Here are just a few ways that the artist’s studio can become a crucial location for rethinking vocation.
Mid-Life Crisis at 19
My two decades of experience teaching art students, both in evangelical colleges and in public universities, is that they must face crucial vocational questions of value that usually confront those of us only later in our careers. The question that a forty-five year old lawyer asks, like, “what am I doing this for?” is asked by the art student her first semester in college, when she has to justify to her parents why they should pay hundreds of dollars per credit hour for her to push paint around on a canvas with little in the way of stable job prospects after graduation. And for her entire career as an artist, she will struggle with the value of spending long hours in the studio producing paintings that undermine our culture’s presumptions, inside and outside the church, about the “use” of her work.
Who is an artist?
There are few cultural practices with less professional structure than art. There is no bar exam, no board that confers the title “artist” on a person. And so the art student, from the very beginning, must struggle with recognition and justification in an especially acute way. What makes me an artist? Does my neighbor recognize me as an artist? Educational credentials, which usually mean so much in the workforce, are not helpful in establishing a difference between one who has an M.F.A. from an Ivy League school and says, “I’m an artist” and another, who is an investment banker, paints pictures in her spare time, and likewise claims, “I’m an artist.” The artist’s vocational identity must come from elsewhere, and although the evangelical community presumes this, a lot of vocational talk still sounds a lot like baptizing our culture’s definitions of leadership and success.
The tortured artist stereotype
Edvard Munch said, “art comes from joy and pain.” And then he added, “but mostly from pain.” The myth of the tortured artist, which has a long and distinguished history, who feels more deeply, struggles with depression, addiction, and alienation puts the artist “over there” away from “us,” either on a pedestal or in the gutter. But that posture overlooks one very important reality: the artist is exactly like us. Most of our work comes from pain. We struggle with precisely the same existential problems and insecurities as Edvard Munch, we possess the same self-doubt, insecurities, and struggle with failure. Yet our vocational conversations usually prevent such admission and the important and necessary reflection that could follow.

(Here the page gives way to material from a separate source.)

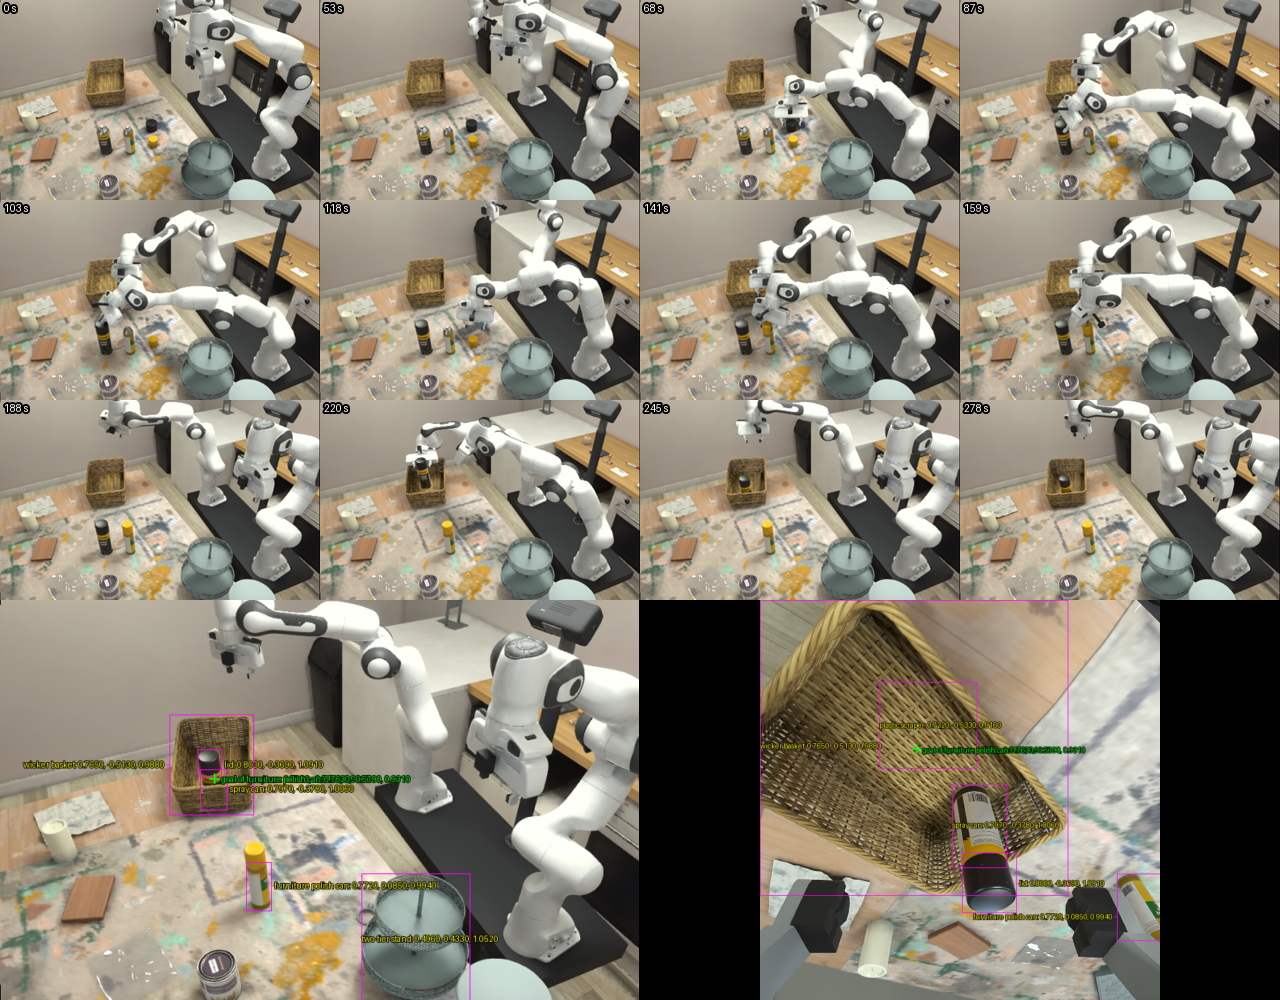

Vocation is more than a paycheck
The discussion of vocation inside the evangelical community and beyond often limits itself to career choice and placement. Yet, for Martin Luther, vocation was much more comprehensive. It was the result of reflection on the social implications of the doctrine of justification, forming how we respond to the faith that the Word has created that enables us to love our neighbor. Vocation underwrites all of our social roles, not just the one at the office. From the beginning, art students must recognize that their calling as artists consists of more than a pursuit of a comfortable living to support a family and acquire stuff. Moreover, most art students come to understand that they will not make a living selling their work. This is the case for nearly all artists, even those who are “successful.” Many must supplement their income creatively through teaching, real estate, or other endeavors that offer the financial stability to pursue their vocations as artists without the pressure of selling their work.
The artist’s studio as a vocational lab
The conversation in the evangelical community about vocation is important not merely for the church but for the larger culture. And the vocational implications of artistic practice are crucial for expanding its reach. The history of art, especially modern art, offers an important means by which art can contribute to this conversation, opening up new space to reflect on the Word that establishes the work of our hands (Ps. 90.17)—and the importance of failure, suffering, and doubt in this work.